È più convincente chi intasca per sé il 70% dei premi che gli vengono affidati o uno che ne incassa solo il 2%? La spiegazione del successo dei piani individuali pensionistici (Pip) è tutta qui: forti incentivi alle reti distributive, ossia bancari, promotori finanziari e agenti assicurativi che ricevono un cospicuo bonus al momento della sottoscrizione del prodotto. Il meccanismo, dal punto di vista commerciale, è molto semplice: le reti che collocano i Pip retrocedono all’intermediario tra il 60 e l’80% dei premi che l’aderente paga il primo anno. Non tutte le reti, alcuni riconoscono al collocatore la quota parte spettante (circa l’80%) dell’indice sintetico di costo previsto dalla polizza previdenziale: il 2%, quindi, se l’Isc è del 2,5 per cento.
La differenza è abissale e condiziona i comportamenti di chi vive di commissioni. I fondi aperti, anch’essi strumenti individuali ma meno costosi (vedi tabella), consentono un minor agio nell’impacchettare incentivi commissionali rilevanti per i collocatori.

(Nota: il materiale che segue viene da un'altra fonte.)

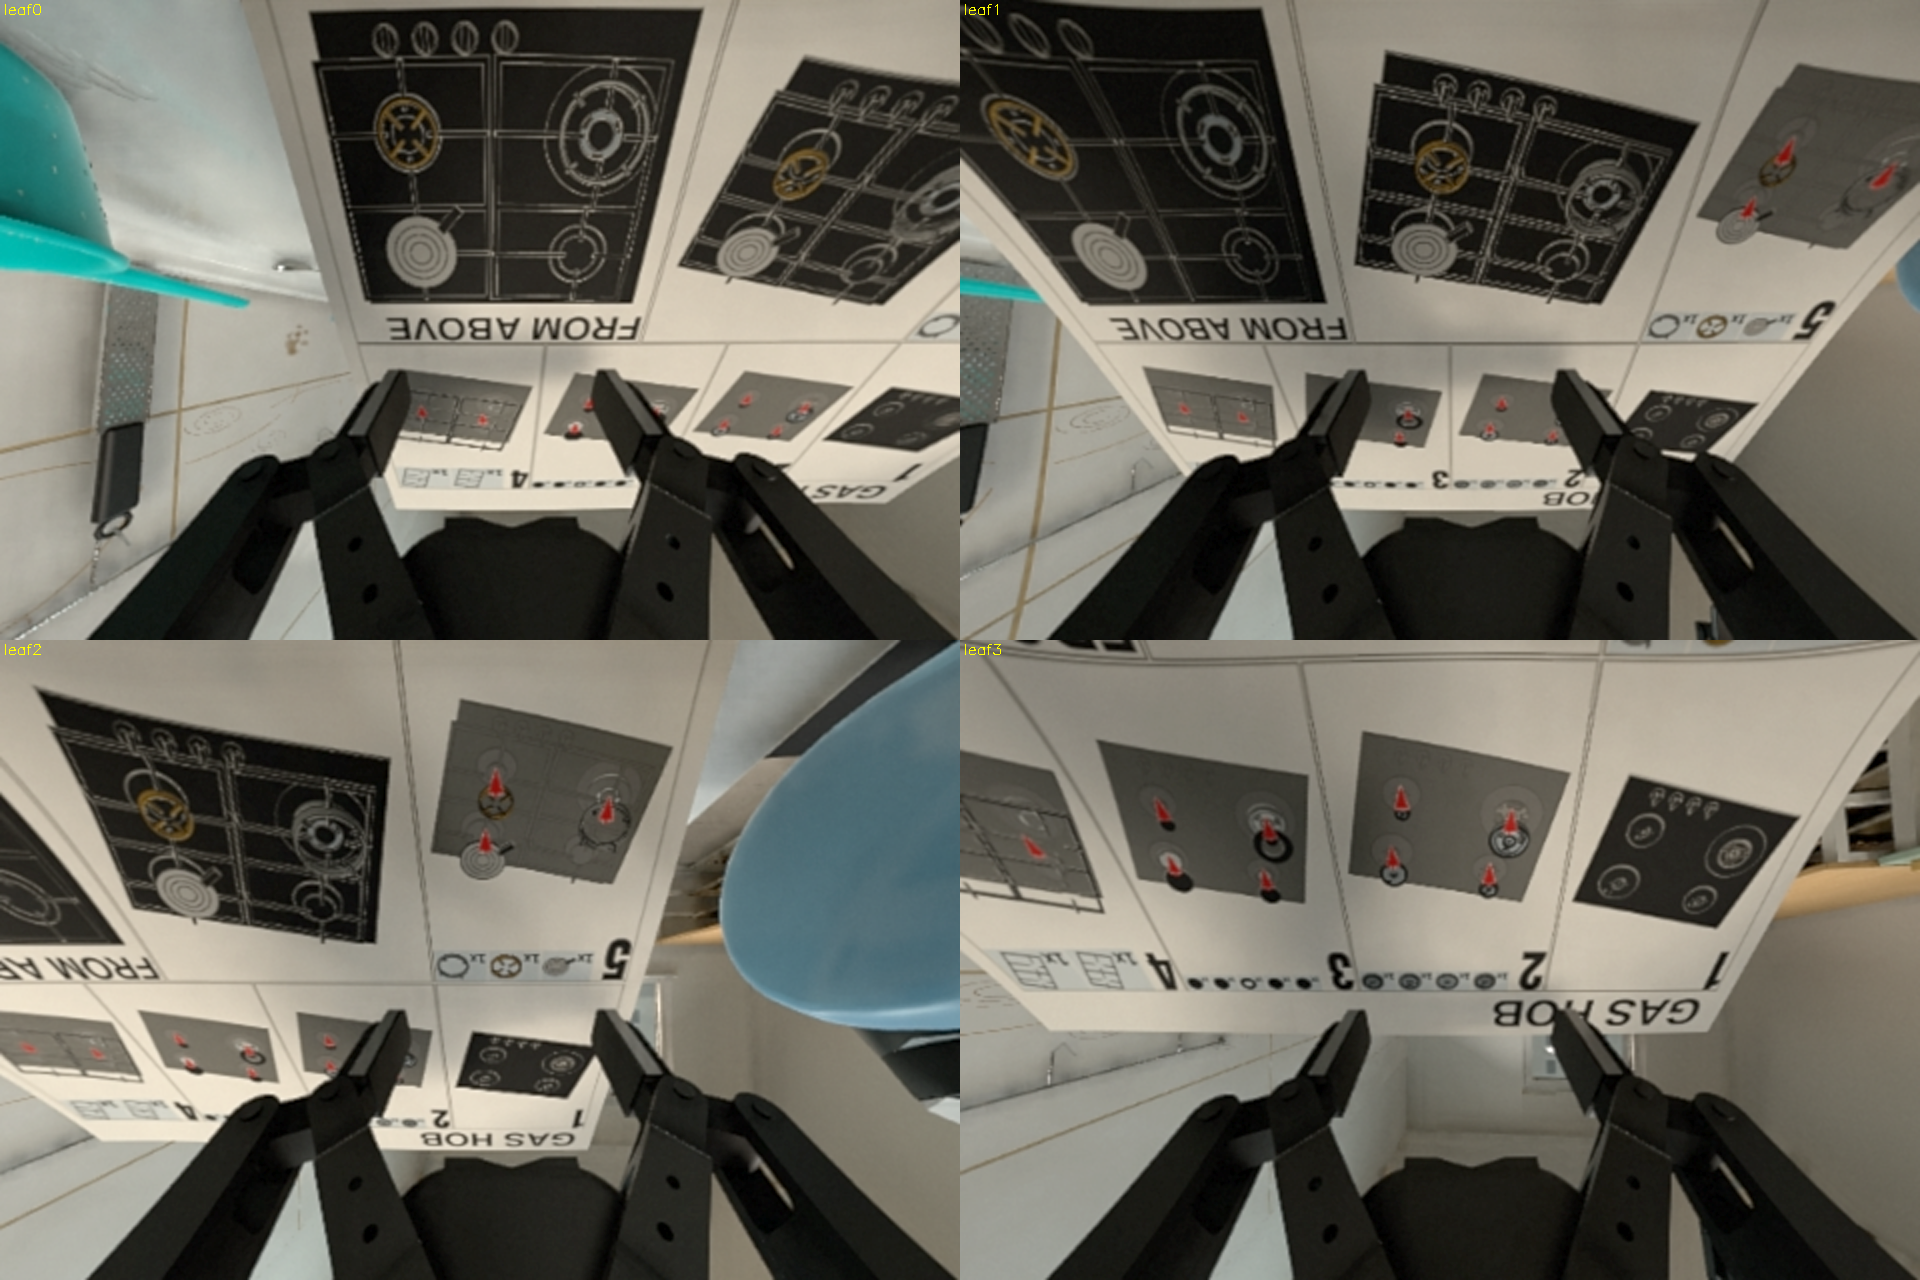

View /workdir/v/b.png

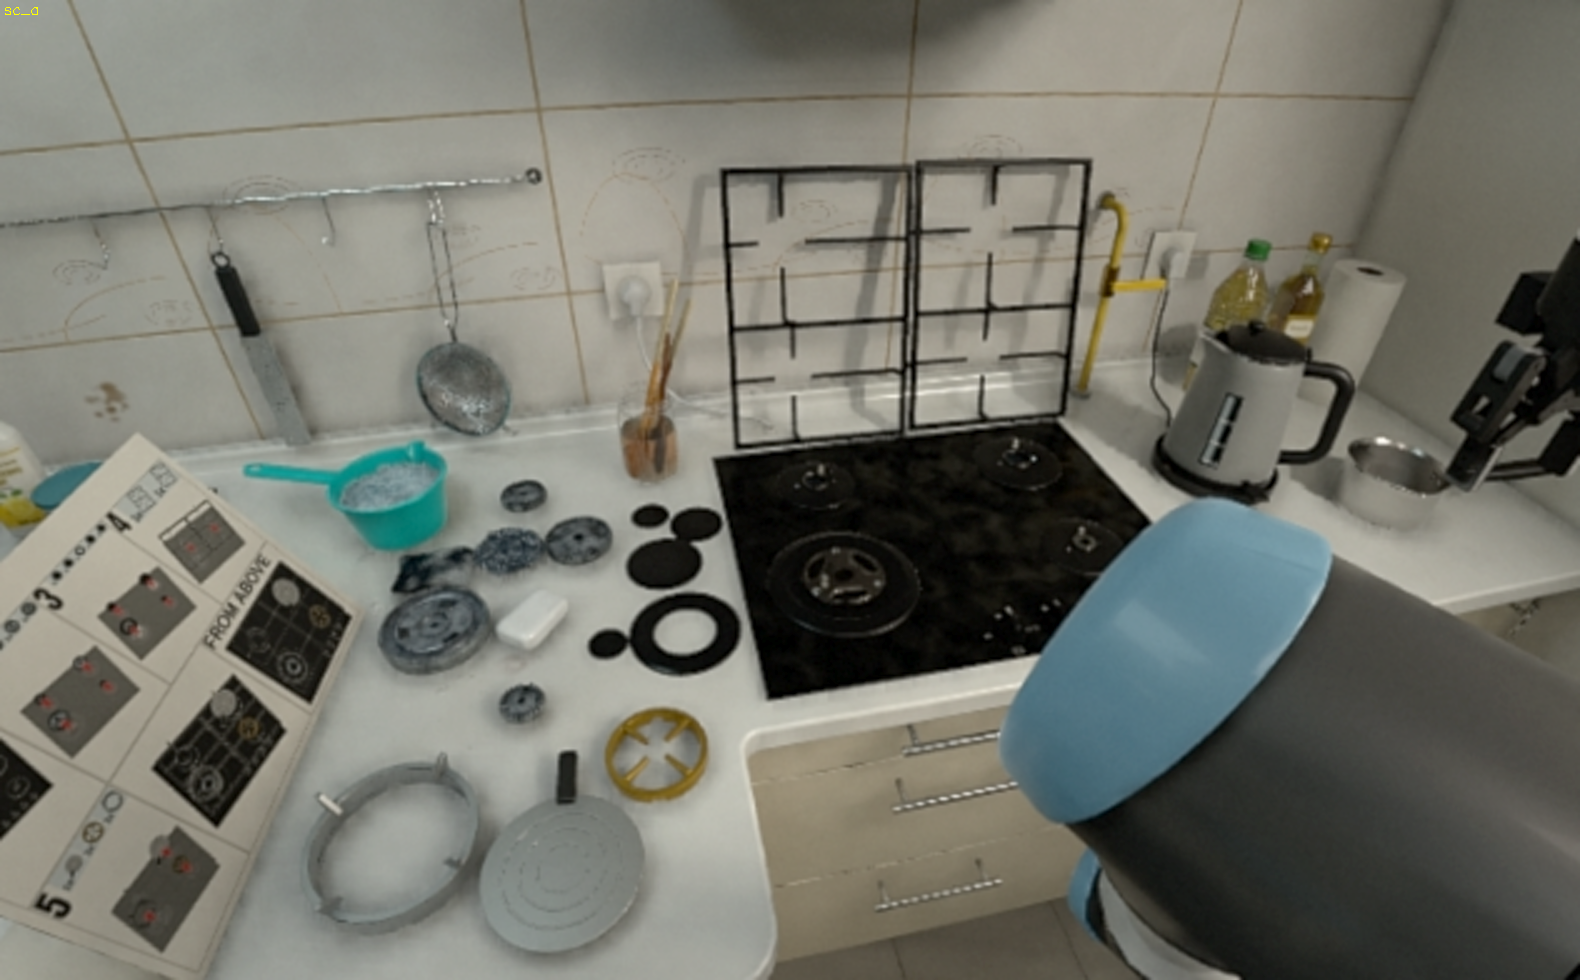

La compagnia che emette i Pip in questo modo premia con un forte incentivo l’intermediario che le ha offerto l’opportunità di fidelizzare un cliente per diversi decenni, anticipandogli il dovuto previsto da lì a diversi anni.
Si tratta della versione aggiornata del cosiddetto «preconto»: è il meccanismo per cui le commissioni vengono anticipate all’intermediario, in questo caso dalla rete; in precedenza invece dal sottoscrittore, che su cento euro versati all’intermediario doveva lasciarne anche più di 80 al collocatore stesso. Con il risultato di patire una doppia penalizzazione: scarsa flessibilità in uscita ed esigui versamenti a fini pensionistici. Una pratica che è stata vietata dalla riforma del Tfr (la 252/2005) e la successiva attività di Covip.
Il preconto a carico della rete è frequente tra le compagnie più attive nel mercato dei Pip: in vetta alla classifica troviamo Poste Vita, seguita da Alleanza-Toro, Generali, Ina-Assitalia. Diverso il caso di Mediolanum: forse anche a causa dell’elevato turnover dei propri professionisti, la compagnia guidata da Ennio Doris riconosce ai collocatori poco più della quota parte dei costi annuali prevista dalla nota informativa. Ma quanto versano i sottoscrittori di Pip? Circa mille euro l’anno, meno di quanto va a negoziali e aperti ad adesione collettiva: mancano il Tfr e il contributo datoriale. Ma in compenso ad aderire sono frequentemente i giovani, che difficilmente vengono “intercettati” dai fondi pensione. Una pratica in definitiva encomiabile, viste le difficoltà cui gli under40 di oggi si troveranno di fronte al momento del loro pensionamento.